To supply 880,000 acres it is necessary to deliver 4,190,000 acre-feet of water annually. In addition, 300,000 acre-feet was needed to supply the municipal and industrial requirements.

Thus, even with 250,000 acres out of production, the water requirements during the 1955-60 period totaled 4,490,000 acre-feet. Since the mean long-term surface supply available to the central Arizona project service area is only 1,020,000 acre-feet annually, it is evident that the ground water basins must make up an annual deficit amounting to 3,470,000 acre-feet to sustain agricultural, municipal, and industrial development at the 1955-60 level. The gross amount of ground water which can be withdrawn year after year on a sustained yield basis is estimated to be 1,280,000 acre-feet. Thus, with sustained agricultural and static urban area such as existed during the 1955-60 period, the overdraft on the ground water basins in the central Arizona project service area amounts to 2,190,000 acre-feet annually.
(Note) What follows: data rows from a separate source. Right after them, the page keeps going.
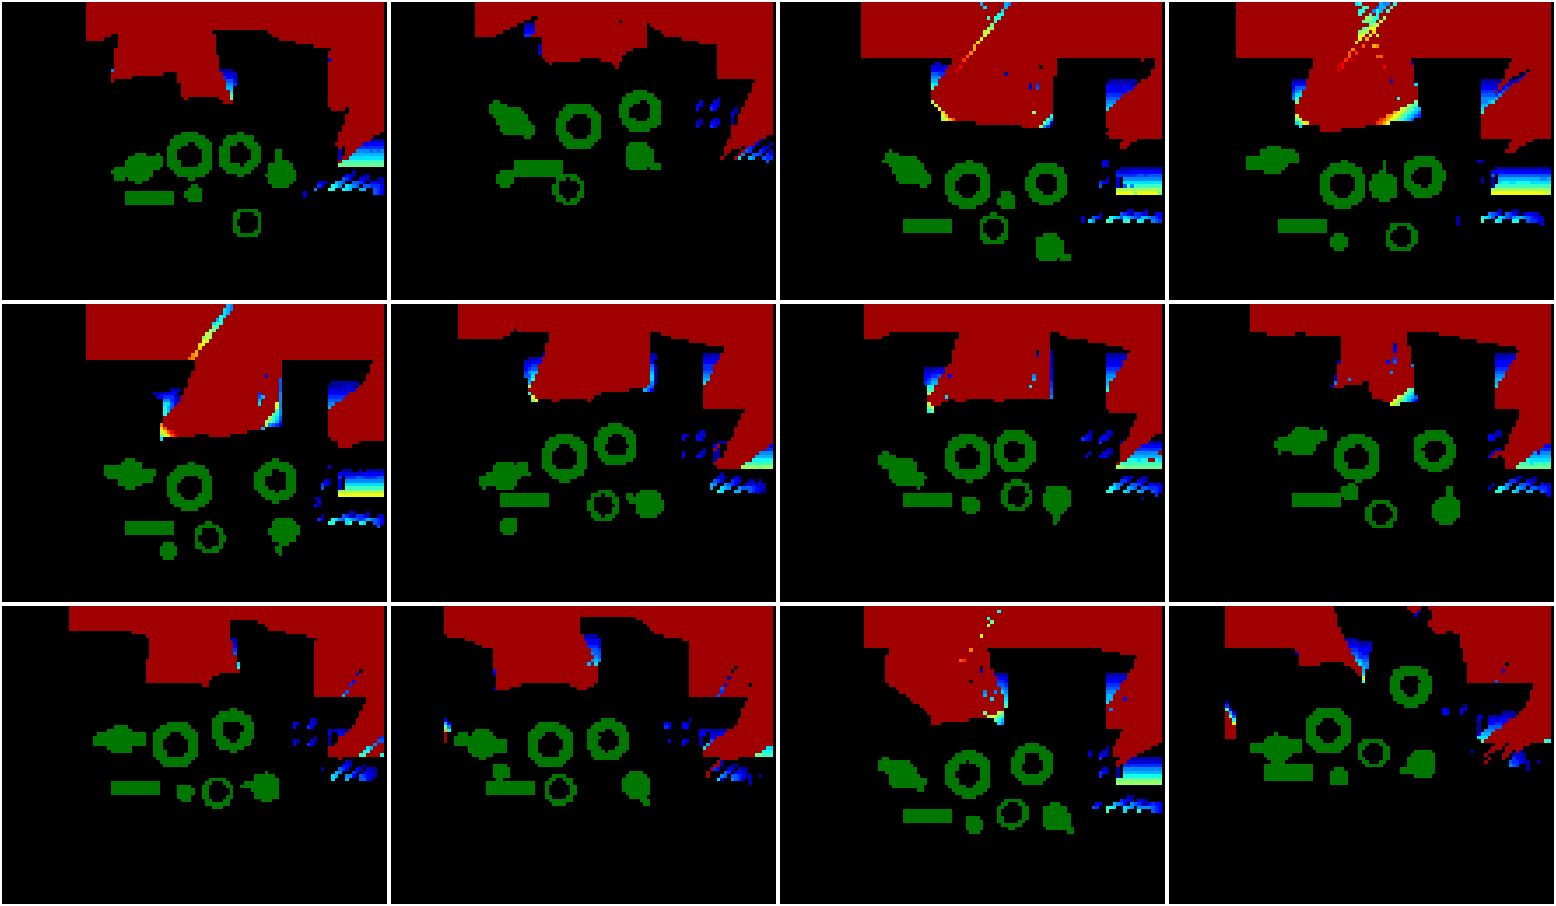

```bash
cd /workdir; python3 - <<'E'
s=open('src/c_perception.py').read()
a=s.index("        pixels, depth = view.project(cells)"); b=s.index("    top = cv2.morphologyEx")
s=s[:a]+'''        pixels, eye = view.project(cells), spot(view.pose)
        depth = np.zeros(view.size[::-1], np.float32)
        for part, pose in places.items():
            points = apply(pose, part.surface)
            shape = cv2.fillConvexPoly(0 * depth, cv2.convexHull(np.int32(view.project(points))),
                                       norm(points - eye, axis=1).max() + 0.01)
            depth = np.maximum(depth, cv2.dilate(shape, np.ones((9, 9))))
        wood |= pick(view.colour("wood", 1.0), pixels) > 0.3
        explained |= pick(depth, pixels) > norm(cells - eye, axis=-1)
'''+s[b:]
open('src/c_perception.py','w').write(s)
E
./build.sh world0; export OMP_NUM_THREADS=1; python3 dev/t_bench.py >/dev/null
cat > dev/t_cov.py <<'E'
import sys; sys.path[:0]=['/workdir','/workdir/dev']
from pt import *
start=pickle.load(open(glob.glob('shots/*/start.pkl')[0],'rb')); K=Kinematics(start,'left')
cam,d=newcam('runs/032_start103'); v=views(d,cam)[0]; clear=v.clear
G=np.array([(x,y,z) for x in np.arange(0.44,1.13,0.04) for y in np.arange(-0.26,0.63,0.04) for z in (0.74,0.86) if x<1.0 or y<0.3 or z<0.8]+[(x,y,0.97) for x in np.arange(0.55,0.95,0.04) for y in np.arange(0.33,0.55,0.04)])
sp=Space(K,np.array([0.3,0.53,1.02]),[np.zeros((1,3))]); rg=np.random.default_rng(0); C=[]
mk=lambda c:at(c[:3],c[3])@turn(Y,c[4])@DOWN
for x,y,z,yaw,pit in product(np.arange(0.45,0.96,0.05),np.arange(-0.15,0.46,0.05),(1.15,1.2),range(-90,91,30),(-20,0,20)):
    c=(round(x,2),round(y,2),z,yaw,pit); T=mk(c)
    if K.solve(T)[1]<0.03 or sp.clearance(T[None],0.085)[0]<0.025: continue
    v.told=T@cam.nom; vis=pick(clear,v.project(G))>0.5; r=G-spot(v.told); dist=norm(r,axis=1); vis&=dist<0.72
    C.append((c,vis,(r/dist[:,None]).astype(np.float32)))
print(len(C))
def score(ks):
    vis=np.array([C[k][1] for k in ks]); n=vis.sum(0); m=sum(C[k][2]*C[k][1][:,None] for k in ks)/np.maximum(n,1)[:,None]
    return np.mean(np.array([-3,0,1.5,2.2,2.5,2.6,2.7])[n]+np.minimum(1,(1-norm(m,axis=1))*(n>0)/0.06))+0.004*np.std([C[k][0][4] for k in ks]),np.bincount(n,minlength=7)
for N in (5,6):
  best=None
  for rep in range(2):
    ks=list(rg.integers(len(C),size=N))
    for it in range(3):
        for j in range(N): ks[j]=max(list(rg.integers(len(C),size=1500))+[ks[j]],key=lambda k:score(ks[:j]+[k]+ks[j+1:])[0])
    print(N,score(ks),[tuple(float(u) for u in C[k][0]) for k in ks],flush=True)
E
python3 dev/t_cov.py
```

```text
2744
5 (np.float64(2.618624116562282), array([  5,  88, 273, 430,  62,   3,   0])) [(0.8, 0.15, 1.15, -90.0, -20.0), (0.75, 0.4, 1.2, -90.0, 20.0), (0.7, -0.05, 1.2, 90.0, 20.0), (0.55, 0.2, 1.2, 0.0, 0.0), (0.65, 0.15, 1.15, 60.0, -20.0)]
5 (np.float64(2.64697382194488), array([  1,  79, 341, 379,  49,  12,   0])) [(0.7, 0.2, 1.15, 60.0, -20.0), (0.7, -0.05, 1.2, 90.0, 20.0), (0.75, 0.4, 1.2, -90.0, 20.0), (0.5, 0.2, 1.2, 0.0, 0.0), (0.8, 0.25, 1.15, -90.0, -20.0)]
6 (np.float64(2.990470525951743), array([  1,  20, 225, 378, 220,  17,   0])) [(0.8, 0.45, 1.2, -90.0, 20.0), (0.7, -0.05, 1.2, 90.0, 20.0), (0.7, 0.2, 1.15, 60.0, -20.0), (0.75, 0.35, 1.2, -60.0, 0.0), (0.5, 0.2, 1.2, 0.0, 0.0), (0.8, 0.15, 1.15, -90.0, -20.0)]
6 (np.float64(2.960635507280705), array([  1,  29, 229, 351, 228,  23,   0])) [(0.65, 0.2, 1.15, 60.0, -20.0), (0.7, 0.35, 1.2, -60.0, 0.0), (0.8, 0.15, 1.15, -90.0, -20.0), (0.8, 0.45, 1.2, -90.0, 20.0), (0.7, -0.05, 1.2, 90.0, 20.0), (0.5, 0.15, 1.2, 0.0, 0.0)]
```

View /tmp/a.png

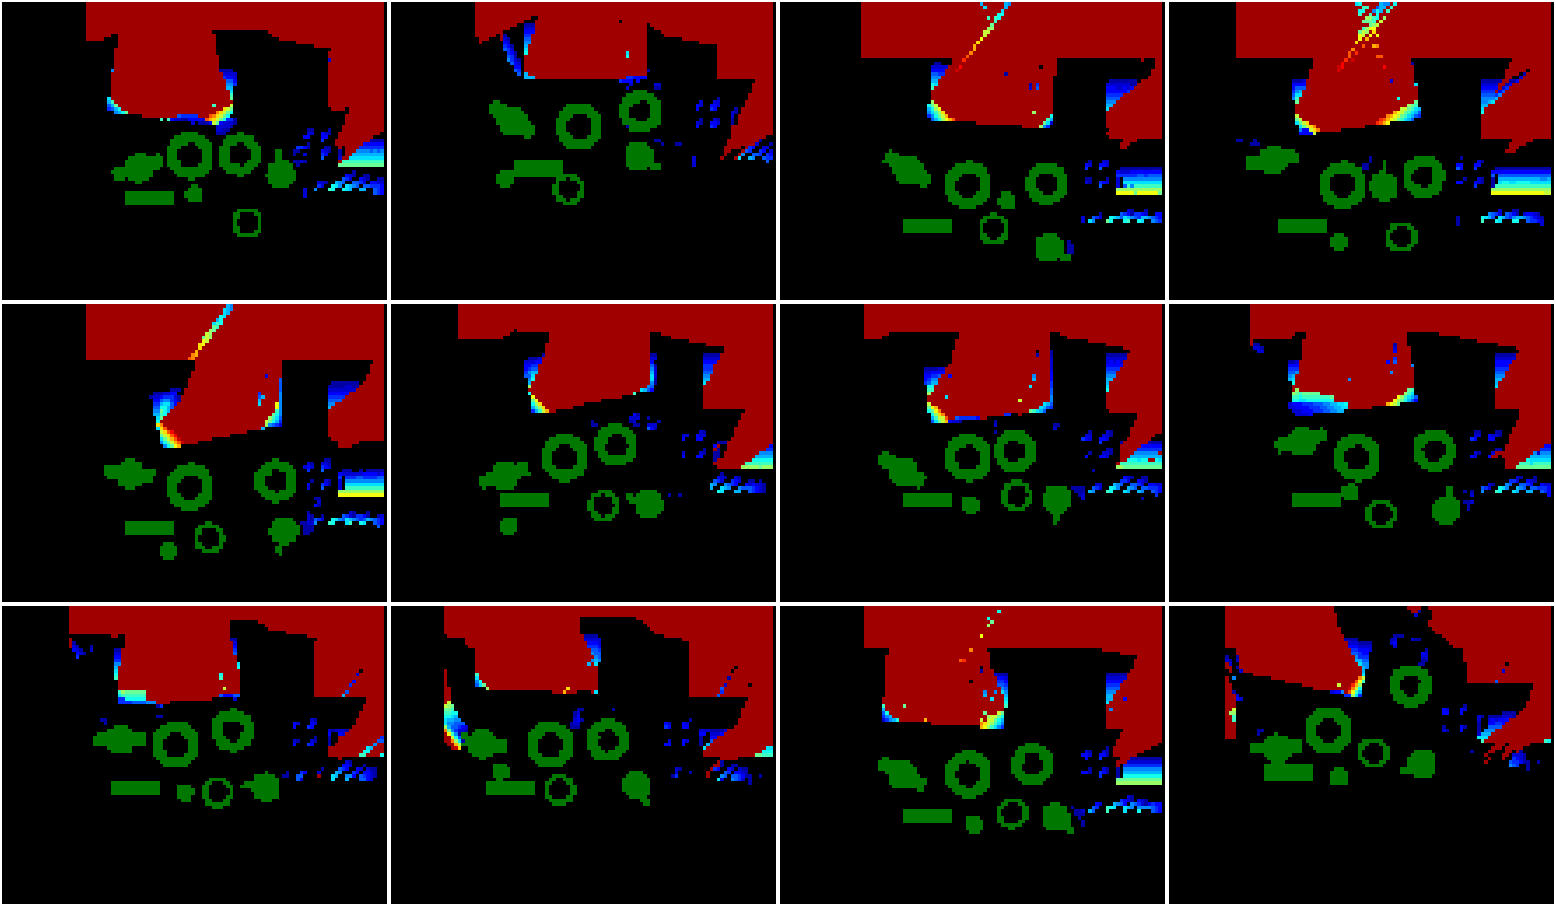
Were present conditions to continue, ultimately deliveries would have to be decreased by 2,190,000 acre-feet annually.

To illustrate the relationship of these figures, chart No. 1, a copy of which is attached to this statement and entitled "Present Water Requirements Deficiency and Supply" has been prepared. The total annual water deliveries have been depicted as a circle and the relative portion which may be considered as dependable supply shown as a blue segment. The red segment of the circle entitled "Average Annual Deficiency" illustrates the proportion of present water supplies which are obtained through ground water mining and which cannot be considered to be available on a long-term sustained basis unless additional sources such as waters under the central Arizona project are made available.

I would interject that because of the difficulties of reproducing a chart in color, the chart which I have attached has been stippled and carries the same proportions.

The diversion of 1,200,000 acre-feet of water from the Colorado River, under the central Arizona project would result, after deducting conveyance losses, in the delivery of 1,020,000 acre-feet to the project direct service area. This supplemental supply would directly reduce the draft on the ground water basins and, in addition would, through deep percolation, augment the recharge to those basins increasing the safe annual yield. Effluent flows resulting from additional municipal and industrial uses could also be recaptured, thereby adding further to the total usable water.

It is anticipated that operation of Colorado River diversion facilities would be coordinated with the operation of existing irrigation works and with other conservation facilities to be developed within the project service area. It is estimated that these latter facilities, which would furnish additional storage on the Gila River and tributaries, would make an additional 50,000 acre-feet of water available for project use. Such facilities would also make possible the exchange of Colorado River water for local stream water at downstream locations, making possible the supplementing of supplies at upstream locations not susceptible of benefits by direct diversions from the mainstream of the Colorado River.